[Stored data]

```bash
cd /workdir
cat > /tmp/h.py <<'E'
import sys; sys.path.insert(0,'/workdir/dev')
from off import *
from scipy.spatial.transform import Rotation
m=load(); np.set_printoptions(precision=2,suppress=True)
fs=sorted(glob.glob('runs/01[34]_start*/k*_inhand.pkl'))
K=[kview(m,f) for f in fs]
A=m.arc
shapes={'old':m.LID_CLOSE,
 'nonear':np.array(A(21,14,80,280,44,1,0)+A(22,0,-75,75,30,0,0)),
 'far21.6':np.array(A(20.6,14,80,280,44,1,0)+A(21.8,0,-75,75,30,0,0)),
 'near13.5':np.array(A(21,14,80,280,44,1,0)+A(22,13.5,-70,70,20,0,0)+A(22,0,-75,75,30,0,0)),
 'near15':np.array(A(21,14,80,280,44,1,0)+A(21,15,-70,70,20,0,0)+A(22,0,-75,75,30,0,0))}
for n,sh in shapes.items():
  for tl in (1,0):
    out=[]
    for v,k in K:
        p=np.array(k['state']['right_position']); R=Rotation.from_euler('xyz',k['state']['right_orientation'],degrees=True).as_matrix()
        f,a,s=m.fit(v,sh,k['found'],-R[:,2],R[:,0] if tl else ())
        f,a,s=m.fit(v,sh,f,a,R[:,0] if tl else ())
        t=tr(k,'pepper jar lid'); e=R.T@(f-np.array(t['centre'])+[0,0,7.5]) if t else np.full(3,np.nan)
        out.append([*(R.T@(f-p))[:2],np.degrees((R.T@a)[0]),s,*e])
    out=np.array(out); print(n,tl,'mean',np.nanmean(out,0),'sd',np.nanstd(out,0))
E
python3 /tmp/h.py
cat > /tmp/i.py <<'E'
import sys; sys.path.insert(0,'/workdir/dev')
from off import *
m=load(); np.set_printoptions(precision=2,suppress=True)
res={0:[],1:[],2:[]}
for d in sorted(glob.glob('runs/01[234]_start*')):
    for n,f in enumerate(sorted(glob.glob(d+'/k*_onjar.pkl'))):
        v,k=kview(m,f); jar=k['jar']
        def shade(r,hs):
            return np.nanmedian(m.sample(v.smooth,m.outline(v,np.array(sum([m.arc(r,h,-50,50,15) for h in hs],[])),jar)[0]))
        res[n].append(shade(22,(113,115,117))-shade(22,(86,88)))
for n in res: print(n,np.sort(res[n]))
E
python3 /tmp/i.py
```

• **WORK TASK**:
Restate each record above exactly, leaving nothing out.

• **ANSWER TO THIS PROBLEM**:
```bash
cd /workdir
cat > /tmp/h.py <<'E'
import sys; sys.path.insert(0,'/workdir/dev')
from off import *
from scipy.spatial.transform import Rotation
m=load(); np.set_printoptions(precision=2,suppress=True)
fs=sorted(glob.glob('runs/01[34]_start*/k*_inhand.pkl'))
K=[kview(m,f) for f in fs]
A=m.arc
shapes={'old':m.LID_CLOSE,
 'nonear':np.array(A(21,14,80,280,44,1,0)+A(22,0,-75,75,30,0,0)),
 'far21.6':np.array(A(20.6,14,80,280,44,1,0)+A(21.8,0,-75,75,30,0,0)),
 'near13.5':np.array(A(21,14,80,280,44,1,0)+A(22,13.5,-70,70,20,0,0)+A(22,0,-75,75,30,0,0)),
 'near15':np.array(A(21,14,80,280,44,1,0)+A(21,15,-70,70,20,0,0)+A(22,0,-75,75,30,0,0))}
for n,sh in shapes.items():
  for tl in (1,0):
    out=[]
    for v,k in K:
        p=np.array(k['state']['right_position']); R=Rotation.from_euler('xyz',k['state']['right_orientation'],degrees=True).as_matrix()
        f,a,s=m.fit(v,sh,k['found'],-R[:,2],R[:,0] if tl else ())
        f,a,s=m.fit(v,sh,f,a,R[:,0] if tl else ())
        t=tr(k,'pepper jar lid'); e=R.T@(f-np.array(t['centre'])+[0,0,7.5]) if t else np.full(3,np.nan)
        out.append([*(R.T@(f-p))[:2],np.degrees((R.T@a)[0]),s,*e])
    out=np.array(out); print(n,tl,'mean',np.nanmean(out,0),'sd',np.nanstd(out,0))
E
python3 /tmp/h.py
cat > /tmp/i.py <<'E'
import sys; sys.path.insert(0,'/workdir/dev')
from off import *
m=load(); np.set_printoptions(precision=2,suppress=True)
res={0:[],1:[],2:[]}
for d in sorted(glob.glob('runs/01[234]_start*')):
    for n,f in enumerate(sorted(glob.glob(d+'/k*_onjar.pkl'))):
        v,k=kview(m,f); jar=k['jar']
        def shade(r,hs):
            return np.nanmedian(m.sample(v.smooth,m.outline(v,np.array(sum([m.arc(r,h,-50,50,15) for h in hs],[])),jar)[0]))
        res[n].append(shade(22,(113,115,117))-shade(22,(86,88)))
for n in res: print(n,np.sort(res[n]))
E
python3 /tmp/i.py
```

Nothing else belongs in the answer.